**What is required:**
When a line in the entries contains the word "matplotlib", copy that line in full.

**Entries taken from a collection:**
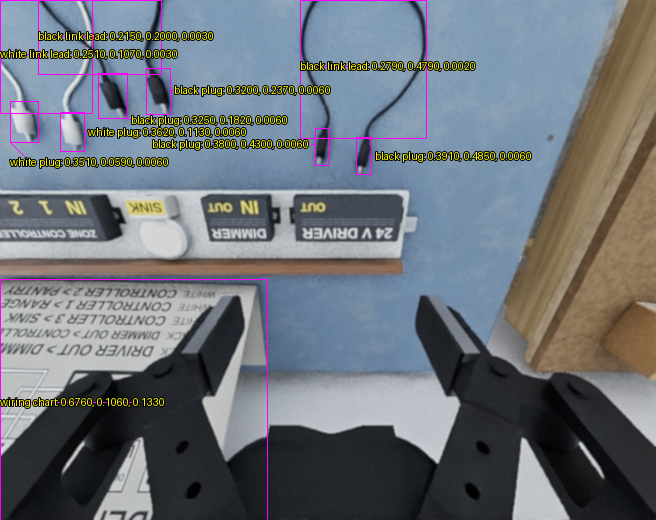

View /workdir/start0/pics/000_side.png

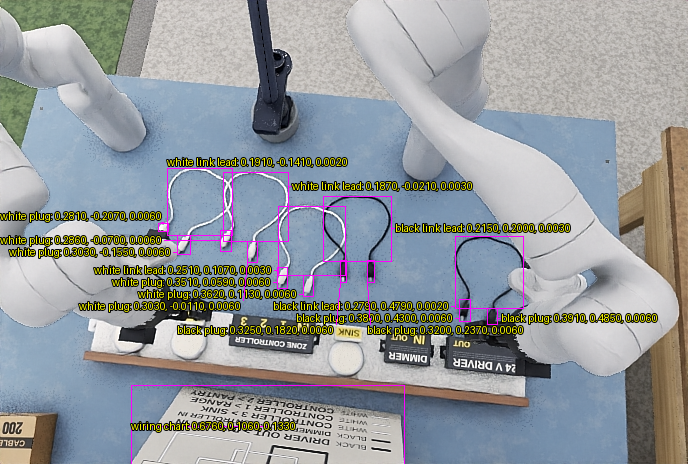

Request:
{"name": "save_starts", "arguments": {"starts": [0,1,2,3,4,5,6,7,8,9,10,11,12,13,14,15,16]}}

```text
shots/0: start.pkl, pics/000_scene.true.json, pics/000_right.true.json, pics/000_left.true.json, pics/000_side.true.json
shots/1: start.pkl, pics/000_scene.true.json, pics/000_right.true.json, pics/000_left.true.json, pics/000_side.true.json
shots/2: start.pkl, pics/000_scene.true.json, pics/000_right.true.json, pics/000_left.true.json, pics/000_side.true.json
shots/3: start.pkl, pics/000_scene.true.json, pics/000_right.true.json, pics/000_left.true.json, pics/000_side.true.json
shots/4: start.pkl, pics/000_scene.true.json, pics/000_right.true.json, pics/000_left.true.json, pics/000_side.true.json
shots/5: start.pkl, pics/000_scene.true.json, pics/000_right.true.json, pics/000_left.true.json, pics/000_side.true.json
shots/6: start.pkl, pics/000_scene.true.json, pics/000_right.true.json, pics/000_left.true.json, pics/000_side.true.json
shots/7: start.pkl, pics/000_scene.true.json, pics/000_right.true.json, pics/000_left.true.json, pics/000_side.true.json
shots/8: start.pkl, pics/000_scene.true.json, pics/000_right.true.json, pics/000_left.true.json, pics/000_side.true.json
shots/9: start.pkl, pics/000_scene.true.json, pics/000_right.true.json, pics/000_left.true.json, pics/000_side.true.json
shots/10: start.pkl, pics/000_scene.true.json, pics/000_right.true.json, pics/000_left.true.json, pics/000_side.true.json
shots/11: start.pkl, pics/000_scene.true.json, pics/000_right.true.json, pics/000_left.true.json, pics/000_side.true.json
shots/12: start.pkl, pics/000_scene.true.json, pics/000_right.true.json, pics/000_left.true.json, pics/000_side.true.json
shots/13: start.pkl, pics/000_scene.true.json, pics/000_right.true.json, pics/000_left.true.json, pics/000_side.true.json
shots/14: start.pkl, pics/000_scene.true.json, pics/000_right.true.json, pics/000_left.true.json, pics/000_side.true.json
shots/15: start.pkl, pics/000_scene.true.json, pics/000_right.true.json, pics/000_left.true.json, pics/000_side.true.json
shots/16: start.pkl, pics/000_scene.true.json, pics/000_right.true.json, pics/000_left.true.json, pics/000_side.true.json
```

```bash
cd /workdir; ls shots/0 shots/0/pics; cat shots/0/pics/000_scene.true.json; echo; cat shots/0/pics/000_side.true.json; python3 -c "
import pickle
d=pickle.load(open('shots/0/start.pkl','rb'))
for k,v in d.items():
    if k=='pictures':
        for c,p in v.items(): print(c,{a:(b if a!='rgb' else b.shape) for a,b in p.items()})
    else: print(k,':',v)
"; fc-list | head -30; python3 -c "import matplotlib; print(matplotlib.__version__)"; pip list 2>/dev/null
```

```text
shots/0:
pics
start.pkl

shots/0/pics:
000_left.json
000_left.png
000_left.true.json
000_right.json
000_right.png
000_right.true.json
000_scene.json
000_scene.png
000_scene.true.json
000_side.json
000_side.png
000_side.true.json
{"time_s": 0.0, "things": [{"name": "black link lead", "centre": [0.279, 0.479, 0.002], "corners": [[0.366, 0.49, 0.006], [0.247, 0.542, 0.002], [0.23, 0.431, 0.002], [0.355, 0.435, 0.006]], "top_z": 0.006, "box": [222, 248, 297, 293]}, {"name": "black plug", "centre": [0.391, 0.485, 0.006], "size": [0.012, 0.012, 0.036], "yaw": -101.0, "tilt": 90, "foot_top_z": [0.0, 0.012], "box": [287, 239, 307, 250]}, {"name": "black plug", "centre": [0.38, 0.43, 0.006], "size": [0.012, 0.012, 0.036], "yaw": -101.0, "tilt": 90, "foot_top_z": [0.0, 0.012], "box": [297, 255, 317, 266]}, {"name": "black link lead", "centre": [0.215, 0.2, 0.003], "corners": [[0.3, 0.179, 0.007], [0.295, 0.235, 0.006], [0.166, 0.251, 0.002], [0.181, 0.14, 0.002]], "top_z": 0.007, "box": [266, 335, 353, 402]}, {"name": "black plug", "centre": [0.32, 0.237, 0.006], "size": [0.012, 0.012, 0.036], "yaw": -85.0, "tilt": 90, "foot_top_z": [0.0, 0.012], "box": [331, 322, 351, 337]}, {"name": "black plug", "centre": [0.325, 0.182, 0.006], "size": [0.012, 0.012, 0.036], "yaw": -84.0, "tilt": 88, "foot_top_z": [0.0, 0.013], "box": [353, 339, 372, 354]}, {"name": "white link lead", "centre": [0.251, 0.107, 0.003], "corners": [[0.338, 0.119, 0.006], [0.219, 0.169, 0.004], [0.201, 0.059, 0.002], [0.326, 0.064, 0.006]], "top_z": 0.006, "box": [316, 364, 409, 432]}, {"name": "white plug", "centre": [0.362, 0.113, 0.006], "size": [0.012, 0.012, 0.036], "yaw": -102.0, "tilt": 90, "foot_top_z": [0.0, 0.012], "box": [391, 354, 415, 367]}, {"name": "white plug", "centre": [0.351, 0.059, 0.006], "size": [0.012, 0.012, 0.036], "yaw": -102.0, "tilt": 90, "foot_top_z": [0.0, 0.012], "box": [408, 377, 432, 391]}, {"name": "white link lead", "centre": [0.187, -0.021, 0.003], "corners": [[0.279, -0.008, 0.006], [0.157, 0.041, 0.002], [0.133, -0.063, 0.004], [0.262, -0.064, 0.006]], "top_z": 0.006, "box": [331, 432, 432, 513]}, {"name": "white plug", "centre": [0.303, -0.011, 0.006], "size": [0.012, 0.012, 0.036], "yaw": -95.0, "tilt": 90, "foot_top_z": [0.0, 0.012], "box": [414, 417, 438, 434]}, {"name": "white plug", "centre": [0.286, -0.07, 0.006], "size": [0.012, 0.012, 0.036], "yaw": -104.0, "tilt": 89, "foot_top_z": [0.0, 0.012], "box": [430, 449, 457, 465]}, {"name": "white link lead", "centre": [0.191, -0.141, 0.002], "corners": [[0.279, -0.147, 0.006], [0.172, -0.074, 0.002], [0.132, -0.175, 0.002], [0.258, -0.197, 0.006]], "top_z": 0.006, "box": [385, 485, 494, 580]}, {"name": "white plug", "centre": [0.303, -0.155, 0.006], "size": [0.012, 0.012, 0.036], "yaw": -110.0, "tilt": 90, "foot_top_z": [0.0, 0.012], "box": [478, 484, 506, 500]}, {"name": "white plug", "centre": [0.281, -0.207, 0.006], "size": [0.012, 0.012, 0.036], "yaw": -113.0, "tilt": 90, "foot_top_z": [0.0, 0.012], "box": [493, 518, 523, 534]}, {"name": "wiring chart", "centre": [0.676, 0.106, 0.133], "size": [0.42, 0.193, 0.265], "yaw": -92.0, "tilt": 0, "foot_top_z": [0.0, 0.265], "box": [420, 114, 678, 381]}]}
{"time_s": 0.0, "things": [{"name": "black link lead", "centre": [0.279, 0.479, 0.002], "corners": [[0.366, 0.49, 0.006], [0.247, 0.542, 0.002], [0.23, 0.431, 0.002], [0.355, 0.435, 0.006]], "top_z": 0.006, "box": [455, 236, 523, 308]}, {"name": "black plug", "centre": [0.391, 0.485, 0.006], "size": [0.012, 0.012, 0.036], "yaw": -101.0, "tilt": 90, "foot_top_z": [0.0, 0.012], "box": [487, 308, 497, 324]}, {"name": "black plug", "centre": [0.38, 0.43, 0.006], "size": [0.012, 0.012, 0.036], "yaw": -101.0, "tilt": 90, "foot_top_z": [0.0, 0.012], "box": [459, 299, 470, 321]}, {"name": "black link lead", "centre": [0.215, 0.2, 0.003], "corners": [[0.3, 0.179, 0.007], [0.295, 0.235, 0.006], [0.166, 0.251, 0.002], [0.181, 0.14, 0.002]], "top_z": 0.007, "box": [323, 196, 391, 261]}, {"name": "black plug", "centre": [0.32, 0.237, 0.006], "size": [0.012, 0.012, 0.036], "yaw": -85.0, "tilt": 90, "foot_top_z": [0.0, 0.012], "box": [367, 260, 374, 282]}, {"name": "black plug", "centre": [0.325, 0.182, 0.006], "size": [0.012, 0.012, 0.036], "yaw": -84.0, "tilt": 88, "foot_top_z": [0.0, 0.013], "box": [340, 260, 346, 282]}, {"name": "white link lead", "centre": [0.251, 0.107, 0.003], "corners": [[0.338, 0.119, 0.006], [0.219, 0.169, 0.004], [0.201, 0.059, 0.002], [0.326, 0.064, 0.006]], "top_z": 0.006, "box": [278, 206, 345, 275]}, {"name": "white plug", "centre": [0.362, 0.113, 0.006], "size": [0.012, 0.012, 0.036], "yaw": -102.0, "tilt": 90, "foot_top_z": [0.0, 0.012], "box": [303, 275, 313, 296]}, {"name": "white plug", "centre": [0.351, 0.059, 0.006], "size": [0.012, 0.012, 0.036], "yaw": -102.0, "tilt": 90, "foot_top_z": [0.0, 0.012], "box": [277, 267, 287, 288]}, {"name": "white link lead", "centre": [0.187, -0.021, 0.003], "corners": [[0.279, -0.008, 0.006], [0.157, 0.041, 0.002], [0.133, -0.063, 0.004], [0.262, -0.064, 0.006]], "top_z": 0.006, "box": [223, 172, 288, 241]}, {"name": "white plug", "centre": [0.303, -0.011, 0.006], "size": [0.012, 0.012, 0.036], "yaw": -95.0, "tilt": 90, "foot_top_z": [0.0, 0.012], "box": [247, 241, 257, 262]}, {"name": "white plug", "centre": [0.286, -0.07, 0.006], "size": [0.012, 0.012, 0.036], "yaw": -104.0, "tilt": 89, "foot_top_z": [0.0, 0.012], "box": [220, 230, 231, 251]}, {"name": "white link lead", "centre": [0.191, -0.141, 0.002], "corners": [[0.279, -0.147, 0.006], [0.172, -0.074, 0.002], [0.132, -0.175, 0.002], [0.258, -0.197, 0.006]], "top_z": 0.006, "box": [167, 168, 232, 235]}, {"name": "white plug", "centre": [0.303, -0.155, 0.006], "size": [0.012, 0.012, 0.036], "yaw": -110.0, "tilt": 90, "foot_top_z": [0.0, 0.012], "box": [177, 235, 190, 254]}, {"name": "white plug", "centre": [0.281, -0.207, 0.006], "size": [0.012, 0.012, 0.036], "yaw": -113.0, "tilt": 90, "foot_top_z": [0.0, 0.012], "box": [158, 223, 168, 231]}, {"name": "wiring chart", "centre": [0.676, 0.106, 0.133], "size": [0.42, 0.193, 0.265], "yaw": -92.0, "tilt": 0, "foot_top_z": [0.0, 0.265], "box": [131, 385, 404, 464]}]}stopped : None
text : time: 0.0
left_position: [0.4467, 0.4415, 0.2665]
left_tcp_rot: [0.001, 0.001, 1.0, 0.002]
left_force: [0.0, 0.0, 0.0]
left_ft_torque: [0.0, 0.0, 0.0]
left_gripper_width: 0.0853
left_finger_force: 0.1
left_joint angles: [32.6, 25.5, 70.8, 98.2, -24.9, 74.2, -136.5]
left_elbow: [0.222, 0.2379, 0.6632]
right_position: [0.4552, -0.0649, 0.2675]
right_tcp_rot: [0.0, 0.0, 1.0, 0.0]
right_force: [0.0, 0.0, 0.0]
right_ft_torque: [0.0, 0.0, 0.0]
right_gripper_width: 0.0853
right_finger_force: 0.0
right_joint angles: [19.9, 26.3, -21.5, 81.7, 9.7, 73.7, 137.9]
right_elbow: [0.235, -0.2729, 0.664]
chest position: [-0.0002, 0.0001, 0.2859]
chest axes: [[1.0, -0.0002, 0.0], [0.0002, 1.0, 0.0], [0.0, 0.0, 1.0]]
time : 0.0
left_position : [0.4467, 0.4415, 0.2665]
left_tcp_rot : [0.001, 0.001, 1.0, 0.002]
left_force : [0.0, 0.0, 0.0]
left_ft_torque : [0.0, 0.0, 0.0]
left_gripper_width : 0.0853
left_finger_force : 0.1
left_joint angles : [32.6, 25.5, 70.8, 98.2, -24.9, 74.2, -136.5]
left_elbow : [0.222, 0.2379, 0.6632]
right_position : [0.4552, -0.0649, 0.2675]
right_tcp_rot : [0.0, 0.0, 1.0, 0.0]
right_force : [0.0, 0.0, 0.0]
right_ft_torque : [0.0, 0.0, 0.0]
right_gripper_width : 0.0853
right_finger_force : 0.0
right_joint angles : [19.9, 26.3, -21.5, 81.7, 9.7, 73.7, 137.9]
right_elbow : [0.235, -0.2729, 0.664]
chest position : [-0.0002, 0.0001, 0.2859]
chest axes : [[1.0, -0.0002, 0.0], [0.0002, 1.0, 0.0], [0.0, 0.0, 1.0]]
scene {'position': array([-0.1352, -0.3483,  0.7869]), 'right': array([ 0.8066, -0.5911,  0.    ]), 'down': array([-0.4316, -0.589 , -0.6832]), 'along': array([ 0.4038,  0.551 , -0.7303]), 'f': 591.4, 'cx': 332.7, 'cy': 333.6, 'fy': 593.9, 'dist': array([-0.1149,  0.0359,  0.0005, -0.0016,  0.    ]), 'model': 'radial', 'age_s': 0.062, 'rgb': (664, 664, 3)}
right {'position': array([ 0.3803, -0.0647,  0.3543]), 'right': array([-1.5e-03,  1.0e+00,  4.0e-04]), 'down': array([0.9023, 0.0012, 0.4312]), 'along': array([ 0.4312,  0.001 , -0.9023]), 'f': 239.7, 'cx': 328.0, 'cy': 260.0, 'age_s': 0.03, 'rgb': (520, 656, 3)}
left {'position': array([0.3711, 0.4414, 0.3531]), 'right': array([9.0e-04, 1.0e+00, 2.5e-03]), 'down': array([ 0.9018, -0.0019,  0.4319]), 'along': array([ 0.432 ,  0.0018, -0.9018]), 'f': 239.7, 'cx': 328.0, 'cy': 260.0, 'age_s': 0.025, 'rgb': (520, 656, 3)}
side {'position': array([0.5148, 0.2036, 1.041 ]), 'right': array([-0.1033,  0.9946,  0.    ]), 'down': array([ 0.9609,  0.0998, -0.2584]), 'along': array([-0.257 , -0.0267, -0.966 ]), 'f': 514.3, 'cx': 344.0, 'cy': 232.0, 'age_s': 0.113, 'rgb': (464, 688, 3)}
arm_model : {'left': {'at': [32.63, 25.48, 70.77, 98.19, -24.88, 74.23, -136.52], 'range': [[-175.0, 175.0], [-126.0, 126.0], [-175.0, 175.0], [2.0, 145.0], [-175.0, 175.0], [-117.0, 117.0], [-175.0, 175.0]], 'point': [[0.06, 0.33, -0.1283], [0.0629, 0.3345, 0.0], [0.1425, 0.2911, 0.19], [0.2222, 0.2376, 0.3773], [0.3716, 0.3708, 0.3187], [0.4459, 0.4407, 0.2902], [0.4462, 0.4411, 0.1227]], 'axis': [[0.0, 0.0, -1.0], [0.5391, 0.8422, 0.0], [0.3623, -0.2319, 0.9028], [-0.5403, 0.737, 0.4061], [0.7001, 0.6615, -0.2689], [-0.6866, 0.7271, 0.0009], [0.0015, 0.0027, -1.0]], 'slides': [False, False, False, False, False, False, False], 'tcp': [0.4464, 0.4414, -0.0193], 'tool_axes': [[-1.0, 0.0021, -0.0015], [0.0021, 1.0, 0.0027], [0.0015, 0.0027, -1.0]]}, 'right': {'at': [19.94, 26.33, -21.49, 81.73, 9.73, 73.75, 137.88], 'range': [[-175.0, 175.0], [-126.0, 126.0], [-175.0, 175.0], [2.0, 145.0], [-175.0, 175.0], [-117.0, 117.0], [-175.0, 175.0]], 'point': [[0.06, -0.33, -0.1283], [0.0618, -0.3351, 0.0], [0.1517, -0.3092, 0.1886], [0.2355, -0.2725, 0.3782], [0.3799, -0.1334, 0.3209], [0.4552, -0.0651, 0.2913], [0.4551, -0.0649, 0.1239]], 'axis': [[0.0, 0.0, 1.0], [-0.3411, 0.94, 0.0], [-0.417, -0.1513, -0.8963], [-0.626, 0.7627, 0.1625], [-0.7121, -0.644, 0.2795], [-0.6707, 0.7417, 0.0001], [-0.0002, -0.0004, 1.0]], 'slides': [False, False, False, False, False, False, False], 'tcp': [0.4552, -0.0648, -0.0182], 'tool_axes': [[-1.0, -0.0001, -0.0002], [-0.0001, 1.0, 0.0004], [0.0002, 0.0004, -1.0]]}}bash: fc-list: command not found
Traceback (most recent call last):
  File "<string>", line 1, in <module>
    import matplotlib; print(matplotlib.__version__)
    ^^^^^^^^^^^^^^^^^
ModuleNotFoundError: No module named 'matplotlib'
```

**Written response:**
"; fc-list | head -30; python3 -c "import matplotlib; print(matplotlib.__version__)"; pip list 2>/dev/null
    import matplotlib; print(matplotlib.__version__)
ModuleNotFoundError: No module named 'matplotlib'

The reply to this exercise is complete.